Según un estudio del Instituto Nacional de Estudios Demográficos (INED) publicado en 2019 y distribuido por Le Monde, sólo el 12% de las francesas organizaban un evento de este tipo hace veinticinco años, frente al 72% de las mujeres menores de 30 años actuales. En total, el 84% de los futuros cónyuges ponen fin a su vida de solteros, según una encuesta realizada en marzo de 2025 por el sitio web mariages.net.
“Me enviaba ideas todos los días en Instagram. Al principio fue agradable, pero luego se volvió abrumador”.
“Desde hace unos diez años la tendencia es organizar estos eventos en el extranjero, observa la socióloga Martine Clerckx. Este fenómeno ha crecido, influenciado por películas y series, que destacan estrenos extraordinarios, y por la promoción que hacen los famosos y la prensa de famosos. Resultado: muchos futuros cónyuges aspiran a vivir experiencias cada vez más excepcionales. Según datos de Boursorama, el presupuesto medio hoy ronda los 190 euros por participante y un día. El fin de semana sube hasta 600 euros.
Algunos creen que este costo es difícil de afrontar. Arnaud, de 30 años, lo vive como testigo de la boda de su hermano. Responsable de organizar la despedida de soltero, este educador especializado pronto se enfrenta al problema económico. “No puedo permitirme gastar 500 euros un fin de semana en el extranjero”subraya. Para aquellos cercanos a su hermano, “todos los ingenieros”La pregunta no surgió.
Familiares cada vez más involucrados en la organización.
Más allá del aspecto financiero, la inversión en tiempo y energía puede ser considerable. Clara, una ingeniera parisina de 30 años, elegida como testigo, habla de ello “un honor, combinado con la presión de triunfar”. Pronto comprende que la futura novia tiene grandes expectativas, alimentadas por las redes sociales. “Me enviaba ideas todos los días en Instagram. Al principio fue agradable, pero luego se volvió abrumador”.recordar.
Una cosa llevó a la otra y a ella le encomendaron elegir al DJ, el catering, las actividades del día de la ceremonia y, obviamente, la organización de la despedida de soltera.
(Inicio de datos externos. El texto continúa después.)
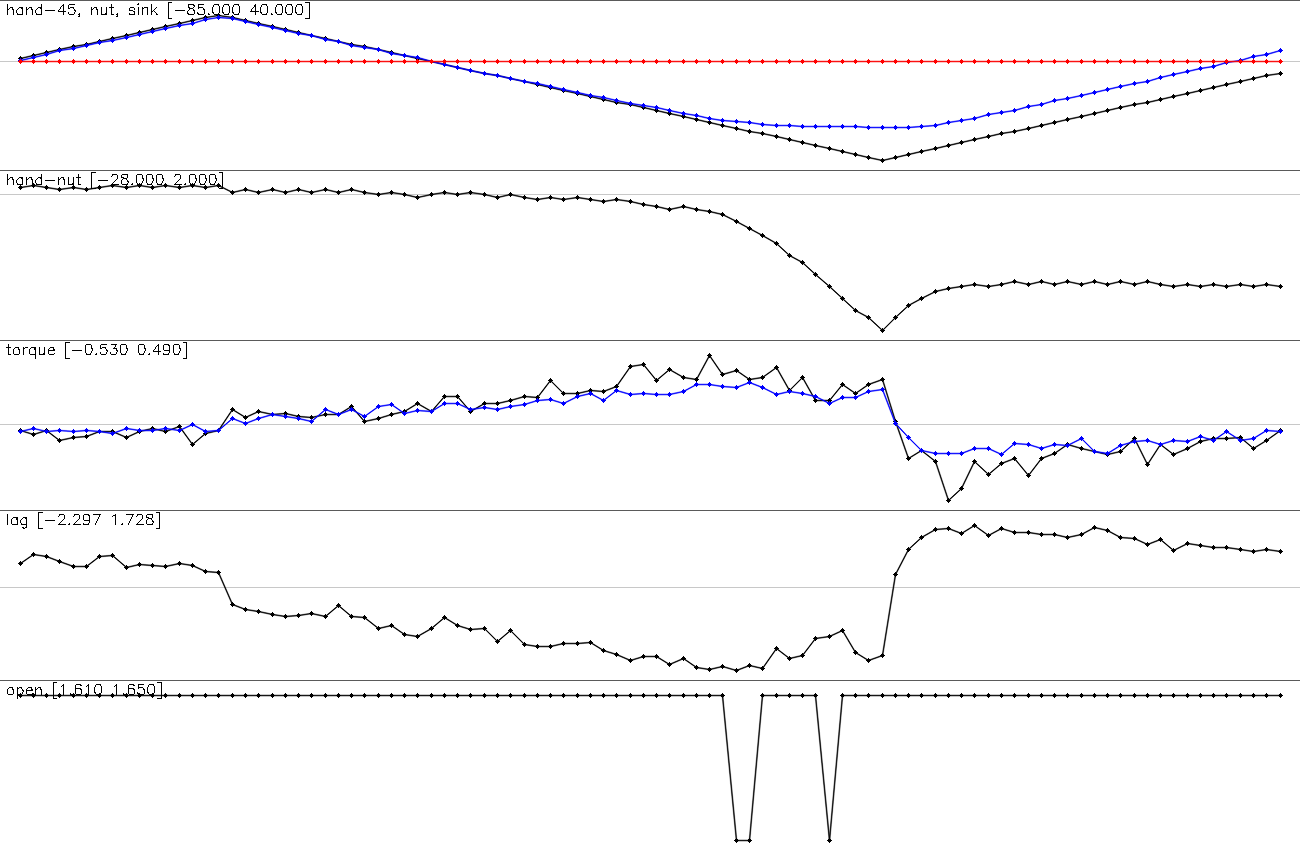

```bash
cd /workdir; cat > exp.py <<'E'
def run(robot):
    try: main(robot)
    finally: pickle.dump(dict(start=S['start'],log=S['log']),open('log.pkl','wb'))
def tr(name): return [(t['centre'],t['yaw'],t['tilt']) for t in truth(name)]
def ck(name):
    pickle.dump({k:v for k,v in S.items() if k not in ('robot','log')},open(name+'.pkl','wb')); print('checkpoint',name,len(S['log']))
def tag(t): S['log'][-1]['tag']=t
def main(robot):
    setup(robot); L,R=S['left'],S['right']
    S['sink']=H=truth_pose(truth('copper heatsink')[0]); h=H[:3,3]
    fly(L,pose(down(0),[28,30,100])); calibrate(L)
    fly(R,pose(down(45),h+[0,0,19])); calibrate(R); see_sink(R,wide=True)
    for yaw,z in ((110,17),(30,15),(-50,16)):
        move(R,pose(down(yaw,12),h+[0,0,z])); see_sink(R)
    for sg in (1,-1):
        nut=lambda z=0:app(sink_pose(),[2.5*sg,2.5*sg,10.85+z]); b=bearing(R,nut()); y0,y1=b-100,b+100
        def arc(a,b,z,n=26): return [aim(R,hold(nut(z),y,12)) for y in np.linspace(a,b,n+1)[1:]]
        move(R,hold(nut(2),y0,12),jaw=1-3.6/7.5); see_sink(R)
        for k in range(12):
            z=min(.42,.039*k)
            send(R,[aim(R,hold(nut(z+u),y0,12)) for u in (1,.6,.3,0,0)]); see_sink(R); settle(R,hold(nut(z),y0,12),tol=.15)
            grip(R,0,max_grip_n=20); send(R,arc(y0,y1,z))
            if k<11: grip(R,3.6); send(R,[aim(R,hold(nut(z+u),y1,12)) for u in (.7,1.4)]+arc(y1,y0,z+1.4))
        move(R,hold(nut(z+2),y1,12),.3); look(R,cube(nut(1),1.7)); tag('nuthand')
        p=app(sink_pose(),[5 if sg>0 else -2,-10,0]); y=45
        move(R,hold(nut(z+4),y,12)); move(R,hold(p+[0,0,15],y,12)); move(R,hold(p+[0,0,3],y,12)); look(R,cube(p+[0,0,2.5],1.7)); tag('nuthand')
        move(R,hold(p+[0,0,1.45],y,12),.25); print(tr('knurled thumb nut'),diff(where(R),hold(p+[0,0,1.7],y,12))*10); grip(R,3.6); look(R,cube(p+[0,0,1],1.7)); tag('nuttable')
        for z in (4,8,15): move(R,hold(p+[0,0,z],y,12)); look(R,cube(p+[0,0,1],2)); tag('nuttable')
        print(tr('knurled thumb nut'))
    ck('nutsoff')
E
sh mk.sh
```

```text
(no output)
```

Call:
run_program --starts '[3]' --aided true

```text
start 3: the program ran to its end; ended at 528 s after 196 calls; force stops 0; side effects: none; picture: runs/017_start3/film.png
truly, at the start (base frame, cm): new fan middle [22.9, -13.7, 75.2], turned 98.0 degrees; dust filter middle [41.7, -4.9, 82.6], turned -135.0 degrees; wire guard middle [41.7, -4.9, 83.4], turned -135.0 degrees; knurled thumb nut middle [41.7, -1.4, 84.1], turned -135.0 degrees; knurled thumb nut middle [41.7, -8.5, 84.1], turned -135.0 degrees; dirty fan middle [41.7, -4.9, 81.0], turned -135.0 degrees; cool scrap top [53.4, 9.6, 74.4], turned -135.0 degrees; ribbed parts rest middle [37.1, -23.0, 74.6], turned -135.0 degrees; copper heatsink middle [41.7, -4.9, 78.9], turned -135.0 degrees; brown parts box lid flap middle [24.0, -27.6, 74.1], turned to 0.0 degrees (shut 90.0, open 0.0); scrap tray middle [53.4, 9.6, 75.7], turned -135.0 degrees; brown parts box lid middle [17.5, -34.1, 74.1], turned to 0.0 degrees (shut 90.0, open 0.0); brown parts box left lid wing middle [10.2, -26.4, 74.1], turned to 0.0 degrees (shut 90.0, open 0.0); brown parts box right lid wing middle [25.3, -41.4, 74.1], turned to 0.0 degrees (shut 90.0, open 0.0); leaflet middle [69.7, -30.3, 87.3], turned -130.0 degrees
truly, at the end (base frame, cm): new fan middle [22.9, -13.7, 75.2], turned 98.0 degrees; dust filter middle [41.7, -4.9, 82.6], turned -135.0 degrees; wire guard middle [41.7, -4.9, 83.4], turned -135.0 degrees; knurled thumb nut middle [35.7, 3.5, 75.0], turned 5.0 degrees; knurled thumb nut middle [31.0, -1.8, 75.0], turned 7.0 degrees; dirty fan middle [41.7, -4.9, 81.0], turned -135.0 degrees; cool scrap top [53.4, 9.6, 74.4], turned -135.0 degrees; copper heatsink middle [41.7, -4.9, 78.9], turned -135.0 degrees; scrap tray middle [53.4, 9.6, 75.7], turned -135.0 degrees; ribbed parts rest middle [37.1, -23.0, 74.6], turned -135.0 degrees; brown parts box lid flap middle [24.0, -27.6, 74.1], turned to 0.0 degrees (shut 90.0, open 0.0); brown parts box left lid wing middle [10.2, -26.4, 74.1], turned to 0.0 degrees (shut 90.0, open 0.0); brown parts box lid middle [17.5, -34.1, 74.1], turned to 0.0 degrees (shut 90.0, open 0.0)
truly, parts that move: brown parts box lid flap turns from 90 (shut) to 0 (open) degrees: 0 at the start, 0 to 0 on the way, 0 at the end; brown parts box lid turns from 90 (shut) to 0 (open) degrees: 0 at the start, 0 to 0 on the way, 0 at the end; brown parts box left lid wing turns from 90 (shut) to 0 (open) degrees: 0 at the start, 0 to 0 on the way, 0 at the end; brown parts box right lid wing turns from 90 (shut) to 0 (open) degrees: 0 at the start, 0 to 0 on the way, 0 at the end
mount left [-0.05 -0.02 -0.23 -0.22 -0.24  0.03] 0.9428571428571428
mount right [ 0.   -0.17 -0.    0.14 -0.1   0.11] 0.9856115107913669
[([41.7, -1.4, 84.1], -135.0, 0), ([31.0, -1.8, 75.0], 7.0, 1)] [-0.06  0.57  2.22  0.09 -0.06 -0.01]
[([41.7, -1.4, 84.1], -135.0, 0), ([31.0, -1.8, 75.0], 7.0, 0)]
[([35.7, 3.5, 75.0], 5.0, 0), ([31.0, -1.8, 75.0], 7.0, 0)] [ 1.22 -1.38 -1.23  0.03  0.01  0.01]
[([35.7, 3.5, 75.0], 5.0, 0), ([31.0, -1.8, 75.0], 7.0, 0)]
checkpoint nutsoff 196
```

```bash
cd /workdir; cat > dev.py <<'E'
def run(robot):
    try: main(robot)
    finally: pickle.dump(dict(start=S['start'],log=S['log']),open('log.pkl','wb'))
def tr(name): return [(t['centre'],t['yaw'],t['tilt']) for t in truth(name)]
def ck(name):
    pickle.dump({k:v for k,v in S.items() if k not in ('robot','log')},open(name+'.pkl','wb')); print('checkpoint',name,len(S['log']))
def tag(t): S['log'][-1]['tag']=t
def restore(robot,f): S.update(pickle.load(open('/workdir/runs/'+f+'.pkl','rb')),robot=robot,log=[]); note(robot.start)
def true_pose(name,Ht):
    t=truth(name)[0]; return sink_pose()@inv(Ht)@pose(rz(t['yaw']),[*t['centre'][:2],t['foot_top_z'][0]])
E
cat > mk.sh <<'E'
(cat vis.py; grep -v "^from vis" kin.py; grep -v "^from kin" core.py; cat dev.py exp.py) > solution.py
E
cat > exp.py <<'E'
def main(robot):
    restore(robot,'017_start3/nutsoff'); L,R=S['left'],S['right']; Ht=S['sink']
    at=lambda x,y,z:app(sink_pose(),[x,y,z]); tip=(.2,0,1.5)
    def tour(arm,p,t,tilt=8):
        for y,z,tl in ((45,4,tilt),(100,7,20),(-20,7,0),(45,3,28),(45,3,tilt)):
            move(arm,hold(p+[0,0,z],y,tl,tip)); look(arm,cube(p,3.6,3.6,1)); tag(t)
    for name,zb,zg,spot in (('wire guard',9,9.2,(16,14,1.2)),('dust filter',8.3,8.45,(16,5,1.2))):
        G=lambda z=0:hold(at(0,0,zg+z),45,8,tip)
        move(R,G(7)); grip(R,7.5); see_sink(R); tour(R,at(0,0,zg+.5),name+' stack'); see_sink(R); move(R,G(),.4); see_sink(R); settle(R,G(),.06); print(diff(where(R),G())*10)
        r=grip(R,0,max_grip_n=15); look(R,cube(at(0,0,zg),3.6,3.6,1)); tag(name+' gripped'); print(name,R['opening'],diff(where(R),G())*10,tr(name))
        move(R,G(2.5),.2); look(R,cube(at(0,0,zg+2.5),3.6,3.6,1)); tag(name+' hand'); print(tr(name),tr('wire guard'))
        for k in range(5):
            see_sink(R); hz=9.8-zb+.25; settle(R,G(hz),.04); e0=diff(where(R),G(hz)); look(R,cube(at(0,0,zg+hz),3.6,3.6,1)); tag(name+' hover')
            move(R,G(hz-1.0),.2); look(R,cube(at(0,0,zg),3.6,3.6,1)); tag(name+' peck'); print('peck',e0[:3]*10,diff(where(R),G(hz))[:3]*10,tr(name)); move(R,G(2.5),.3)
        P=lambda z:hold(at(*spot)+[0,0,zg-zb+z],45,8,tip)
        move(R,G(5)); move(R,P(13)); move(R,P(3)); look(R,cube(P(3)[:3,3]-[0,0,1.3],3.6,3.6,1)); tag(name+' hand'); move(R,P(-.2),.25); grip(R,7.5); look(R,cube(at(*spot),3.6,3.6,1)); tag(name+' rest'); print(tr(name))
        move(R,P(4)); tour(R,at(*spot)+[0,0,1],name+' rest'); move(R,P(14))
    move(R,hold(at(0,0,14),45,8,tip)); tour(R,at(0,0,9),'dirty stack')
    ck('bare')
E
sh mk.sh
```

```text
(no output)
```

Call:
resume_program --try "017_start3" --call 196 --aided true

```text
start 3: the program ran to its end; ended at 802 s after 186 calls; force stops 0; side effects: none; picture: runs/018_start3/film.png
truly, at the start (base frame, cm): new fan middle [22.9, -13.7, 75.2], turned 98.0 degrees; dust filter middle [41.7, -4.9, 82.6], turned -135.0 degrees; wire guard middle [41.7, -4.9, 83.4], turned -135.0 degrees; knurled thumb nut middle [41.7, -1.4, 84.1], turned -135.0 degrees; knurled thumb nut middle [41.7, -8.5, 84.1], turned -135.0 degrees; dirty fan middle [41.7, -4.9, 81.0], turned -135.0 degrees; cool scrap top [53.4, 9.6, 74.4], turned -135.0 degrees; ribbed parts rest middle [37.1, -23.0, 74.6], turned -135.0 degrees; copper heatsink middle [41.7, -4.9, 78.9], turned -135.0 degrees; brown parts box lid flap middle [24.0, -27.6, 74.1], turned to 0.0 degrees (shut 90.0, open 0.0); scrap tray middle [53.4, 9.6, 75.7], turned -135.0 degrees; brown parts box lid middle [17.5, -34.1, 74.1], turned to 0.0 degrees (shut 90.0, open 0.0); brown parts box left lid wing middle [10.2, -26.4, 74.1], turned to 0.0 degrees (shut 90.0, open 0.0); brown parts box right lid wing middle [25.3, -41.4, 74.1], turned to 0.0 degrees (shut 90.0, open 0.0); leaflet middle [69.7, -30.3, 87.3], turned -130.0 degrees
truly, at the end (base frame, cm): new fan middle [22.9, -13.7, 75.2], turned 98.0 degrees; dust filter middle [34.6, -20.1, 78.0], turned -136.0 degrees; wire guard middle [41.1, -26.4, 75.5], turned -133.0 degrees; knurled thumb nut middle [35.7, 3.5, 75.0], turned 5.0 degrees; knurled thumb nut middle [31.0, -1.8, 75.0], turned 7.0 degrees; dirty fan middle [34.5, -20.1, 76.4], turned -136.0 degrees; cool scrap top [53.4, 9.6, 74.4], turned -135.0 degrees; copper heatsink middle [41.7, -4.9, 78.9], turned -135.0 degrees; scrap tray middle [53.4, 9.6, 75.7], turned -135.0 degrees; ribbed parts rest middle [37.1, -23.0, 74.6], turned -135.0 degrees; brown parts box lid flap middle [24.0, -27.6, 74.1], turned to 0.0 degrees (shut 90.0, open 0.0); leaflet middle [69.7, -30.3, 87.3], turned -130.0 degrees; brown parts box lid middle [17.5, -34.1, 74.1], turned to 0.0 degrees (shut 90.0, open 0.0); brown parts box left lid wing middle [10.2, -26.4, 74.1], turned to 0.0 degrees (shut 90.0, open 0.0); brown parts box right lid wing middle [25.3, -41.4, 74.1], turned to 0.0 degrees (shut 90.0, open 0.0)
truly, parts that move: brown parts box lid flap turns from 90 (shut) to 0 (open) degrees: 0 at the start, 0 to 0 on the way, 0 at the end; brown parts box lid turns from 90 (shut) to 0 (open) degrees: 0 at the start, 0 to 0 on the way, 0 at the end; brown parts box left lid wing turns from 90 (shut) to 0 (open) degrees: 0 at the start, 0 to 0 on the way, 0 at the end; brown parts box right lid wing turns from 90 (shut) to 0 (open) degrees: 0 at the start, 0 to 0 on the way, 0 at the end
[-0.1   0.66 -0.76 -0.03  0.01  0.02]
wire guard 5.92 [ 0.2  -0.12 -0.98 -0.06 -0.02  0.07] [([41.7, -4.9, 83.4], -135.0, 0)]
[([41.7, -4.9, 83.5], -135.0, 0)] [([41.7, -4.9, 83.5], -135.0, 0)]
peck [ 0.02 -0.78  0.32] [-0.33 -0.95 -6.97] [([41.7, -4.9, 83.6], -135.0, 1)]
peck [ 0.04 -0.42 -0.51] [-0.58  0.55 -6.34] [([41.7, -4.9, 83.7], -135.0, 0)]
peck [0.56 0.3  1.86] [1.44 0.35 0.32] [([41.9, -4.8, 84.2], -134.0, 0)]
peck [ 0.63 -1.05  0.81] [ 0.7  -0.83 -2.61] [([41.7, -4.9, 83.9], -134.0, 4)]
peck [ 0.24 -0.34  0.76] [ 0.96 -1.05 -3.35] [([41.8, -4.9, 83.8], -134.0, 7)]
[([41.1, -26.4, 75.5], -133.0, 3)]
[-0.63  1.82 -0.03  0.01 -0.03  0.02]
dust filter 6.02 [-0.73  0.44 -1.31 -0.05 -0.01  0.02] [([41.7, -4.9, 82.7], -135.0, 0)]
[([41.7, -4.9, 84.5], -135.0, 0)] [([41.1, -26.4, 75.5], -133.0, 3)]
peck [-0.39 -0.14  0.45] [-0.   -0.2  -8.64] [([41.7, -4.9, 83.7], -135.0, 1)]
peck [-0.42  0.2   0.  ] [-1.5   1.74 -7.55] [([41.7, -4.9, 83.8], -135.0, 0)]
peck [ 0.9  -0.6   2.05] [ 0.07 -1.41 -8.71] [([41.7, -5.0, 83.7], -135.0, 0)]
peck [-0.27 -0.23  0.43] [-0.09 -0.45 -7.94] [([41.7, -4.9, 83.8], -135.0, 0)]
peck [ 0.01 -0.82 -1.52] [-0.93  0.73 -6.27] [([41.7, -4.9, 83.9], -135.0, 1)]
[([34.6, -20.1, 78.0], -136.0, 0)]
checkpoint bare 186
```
El resultado: numerosos viajes de regreso al Sur, donde vive la novia, para pruebas de vestido y otras reuniones de organización, así como semanas de preparación para un fin de semana particularmente intenso en Biarritz (Pirineos Atlánticos), que combinará spa, restaurantes, discotecas, búsqueda del tesoro, sesión de fotos y brunch.
Para Mathieu, un abogado de treinta años, organizar una despedida de soltero conjunta para los futuros cónyuges se convirtió en “una verdadera molestia“. Recuerde las tensiones sobre el reparto de costos, “entre quienes se niegan a pagar por el alcohol que no consumen y quienes apoyan una distribución justa”pero también dificultades logísticas en el abastecimiento “un lugar equidistante, apto para todos”. Martine Clerckx atribuye estas fricciones a la restricción de “dedicar mucho tiempo libre a un grupo que no necesariamente es el tuyo”.
esa pregunta es cliché
Algunos también denuncian la presión implícita para ajustarse a los clichés de esta tradición prematrimonial. “Existe la idea de que hay que divertirse a toda costa y que hay que alardear de todo, Clara nota. En última instancia, se trata de divertirse con la futura novia y sus seres queridos. Constance, por su parte, prefiere mantenerse alejada de las despedidas de soltera demasiado codificadas. “En cuanto tengo la sensación de que todo gira en torno a “macarrones y esmalte”, prefiero negarme”supone.
A medida que se acerca la temporada de bodas y a pesar de los pequeños inconvenientes que la acompañan, no hay razón para aguantar las fiestas. La mayoría de los entrevistados reconocen tener un grato recuerdo de ello. Costanza lo agradece “Fiesta de champán y ostras”Como señala Carolina “los buenos momentos pasados en bodas y despedidas de soltera”aunque se pregunte cómo podrán devolverle el favor sus amigos, ella que no quiere casarse.